Following a difficult first half and many quarters of continuing tough trading conditions I have been heartened by the level of sales in the final quarter of the year. Albeit a nine-week period that accounts for less than 12% of our sales, our Own Store like for like sales were positive and our sales to Commercial customers particularly strong.

We do not expect the external economic environment to improve. However, we enter the financial year with a strong order book from our Commercial customers for the Christmas period, trading plans for our Own Stores and Franchises supported by new year-round and seasonal ranges as well as having secured some new international business. Additionally we will continue to seek margin improvements and cost savings. Whilst we have confidence in our plans we are mindful of the challenges in these difficult and uncertain economic times.

John von Spreckelsen
11 September 2012


The past year has seen some of the most challenging economic conditions in Thorntons' history.

Sales in the year fell by 0.5% to £217.1 million, partly due to the impact of our store closure programme. Our reported pre-tax profit before exceptional items was £0.9 million (2011: £4.3 million). Net debt at 30 June 2012 was £29.1 million (2011: £24.5 million), partially affected by the timing of balancing quarterly VAT payments.

Although a multi-channel strategy helps to de-risk our business, the impact of the weakness in the economy was felt across the Company. Consumer spending continued to be squeezed and this was most evident during our key Christmas selling season when customers purchased selectively which resulted in a higher proportion of sales coming from lower priced items and promotional lines. This had an adverse effect on both revenues and margins as our sales mix shifted into promoted lines and we lost sales of higher priced items. Our overall production volumes were however maintained as a result of the changing mix between Retail and Commercial sales as we progress our strategy.

In recent years increasing business costs, in particular raw material costs, have put pressure on our margins. Since we produce most of our own products, we are afforded the opportunity to influence product costs. During the course of the year we took a number of actions to mitigate such pressures including product and packaging engineering, ingredient optimisation and procurement initiatives. Although the benefits of such actions take some time to feed through into the business we did begin to see year on year improvements in margin during the second half of the year. We expect these benefits to continue into the current financial year.

Despite these strong headwinds, we have made progress with the implementation of our strategy and delivered an encouraging second half performance. Our share of the UK chocolate market grew further to circa 7.8% (2011: circa 7.7%), reflecting the continued strength of the Thorntons brand with our customers.

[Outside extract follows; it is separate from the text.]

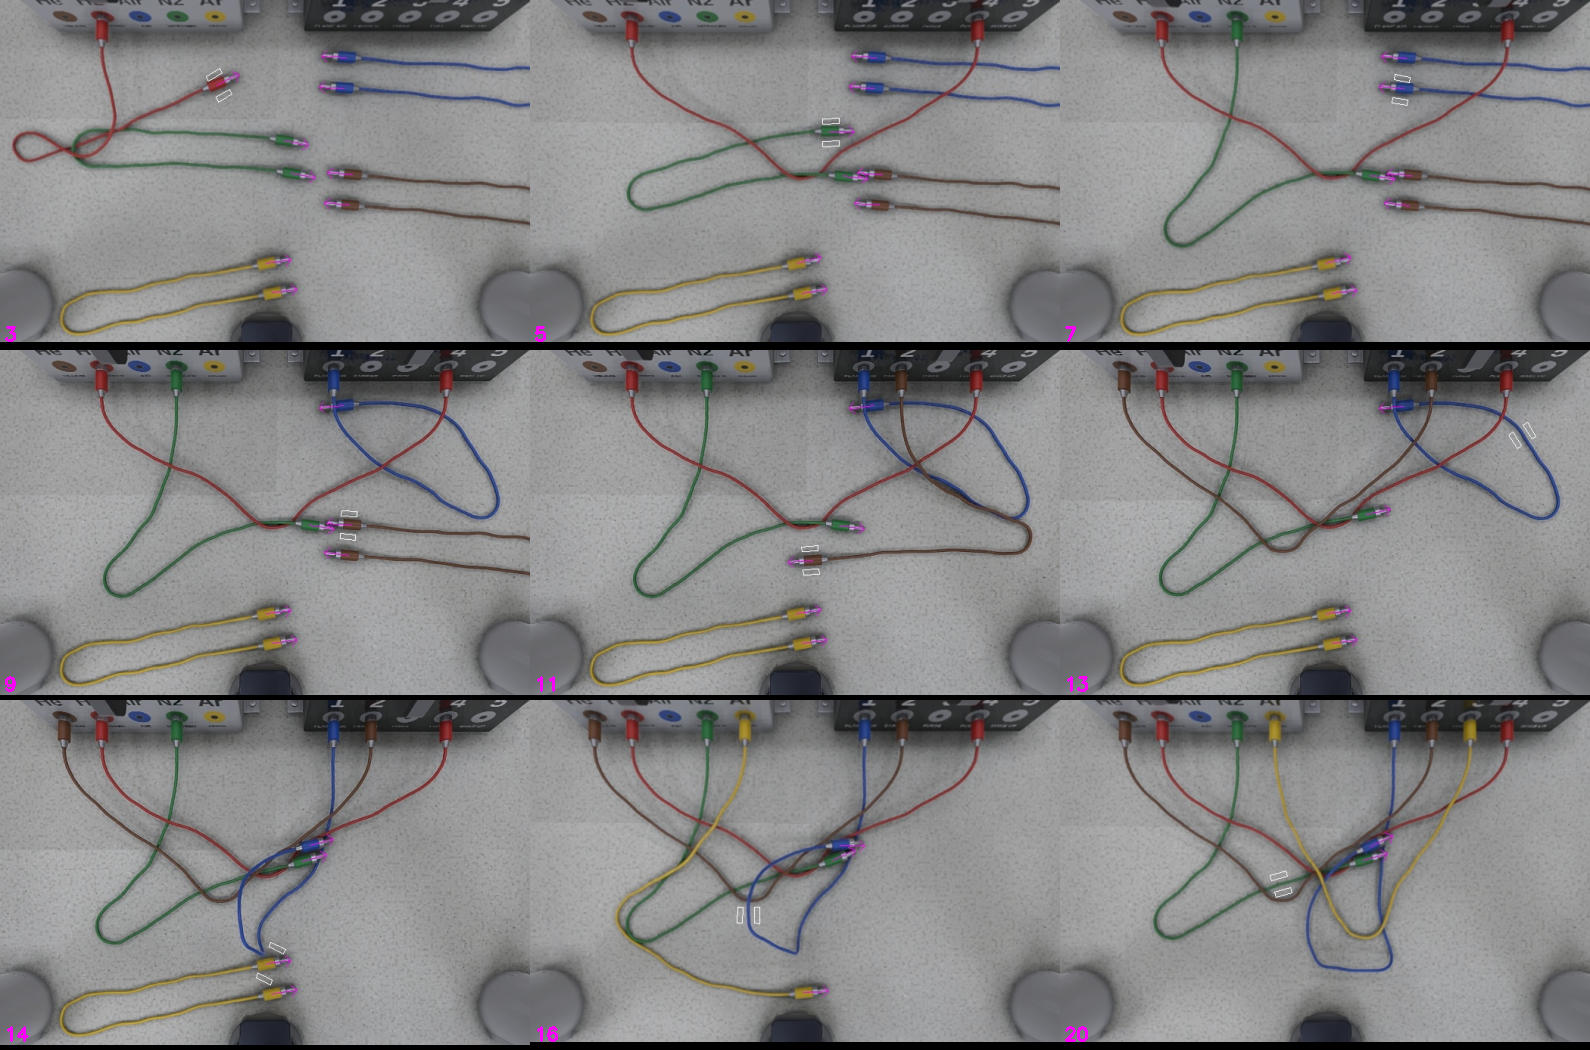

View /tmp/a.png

The 2012 financial year saw us begin the implementation of our new strategy, announced in June last year, which set out our plan for the future of Thorntons. Underpinning this plan are three main objectives:

Rebalance our sales and resources to ensure we are where our customers want to buy from us, be that on the High Street, in supermarkets or online. We want to meet our customers' current and future needs, trading from a reduced but sustainable and profitable Own Stores estate whilst growing sales across our other channels, specifically our Commercial channel, which will become our largest channel over the next two years.

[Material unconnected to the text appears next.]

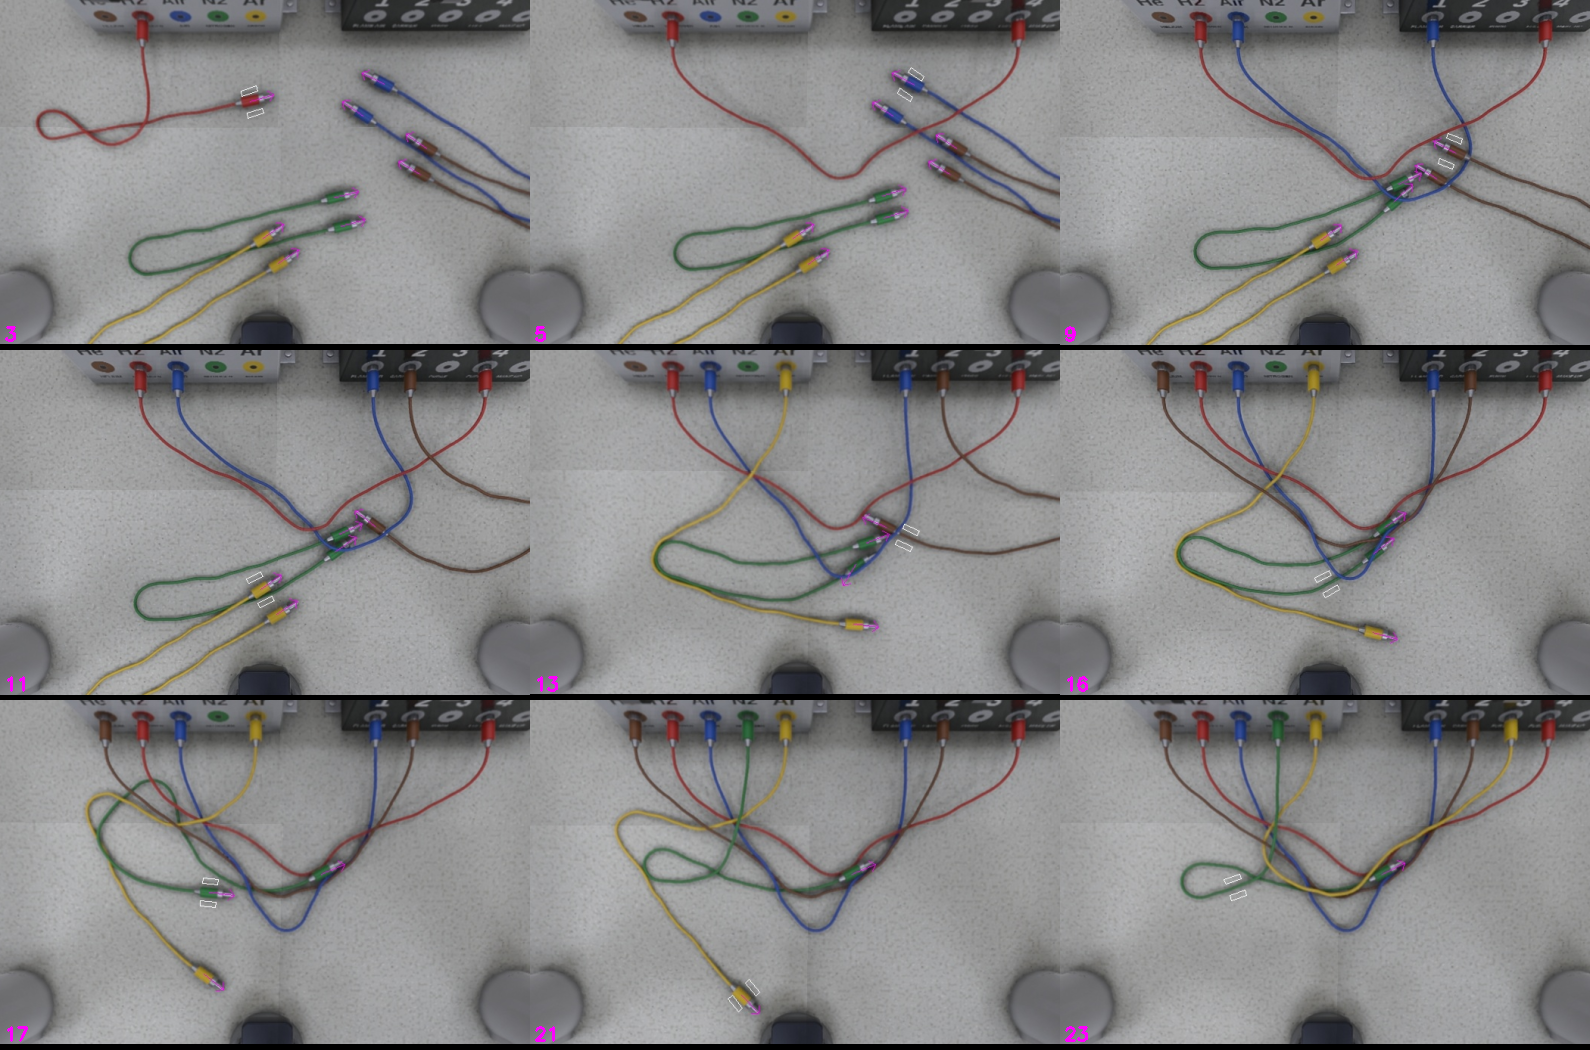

Revitalise the Thorntons brand, developing the year-round chocolate gifting market, whilst retaining our special reputation for the key seasons. Through the creation of clear and consistent brand positioning supported by outstanding new products, we want to encourage our customers to buy from us once more per year.

Restore our profitability to industry competitive returns over the medium to long term.

We have made good progress in implementing this three-year plan. The past year has presented many challenges but we have been encouraged by the way in which the business has demonstrated its ability to cope with these difficulties. I am confident that the core direction of our strategy is right.

The year in review


Total Retail sales including Own Stores, Franchise and Thorntons Direct declined by 5.2% to £132.1 million (2011: £139.5 million).

Own Stores
Good progress was made with the store closure programme. During the period, 36 stores were closed at a cost of £1.0 million (2011: £0.6 million) and three stores were refurbished, two of which were successful resites, resulting in a total of 330 stores at the year end (2011: 364). We remain on track to reach our target of 120 closures over the three-year period.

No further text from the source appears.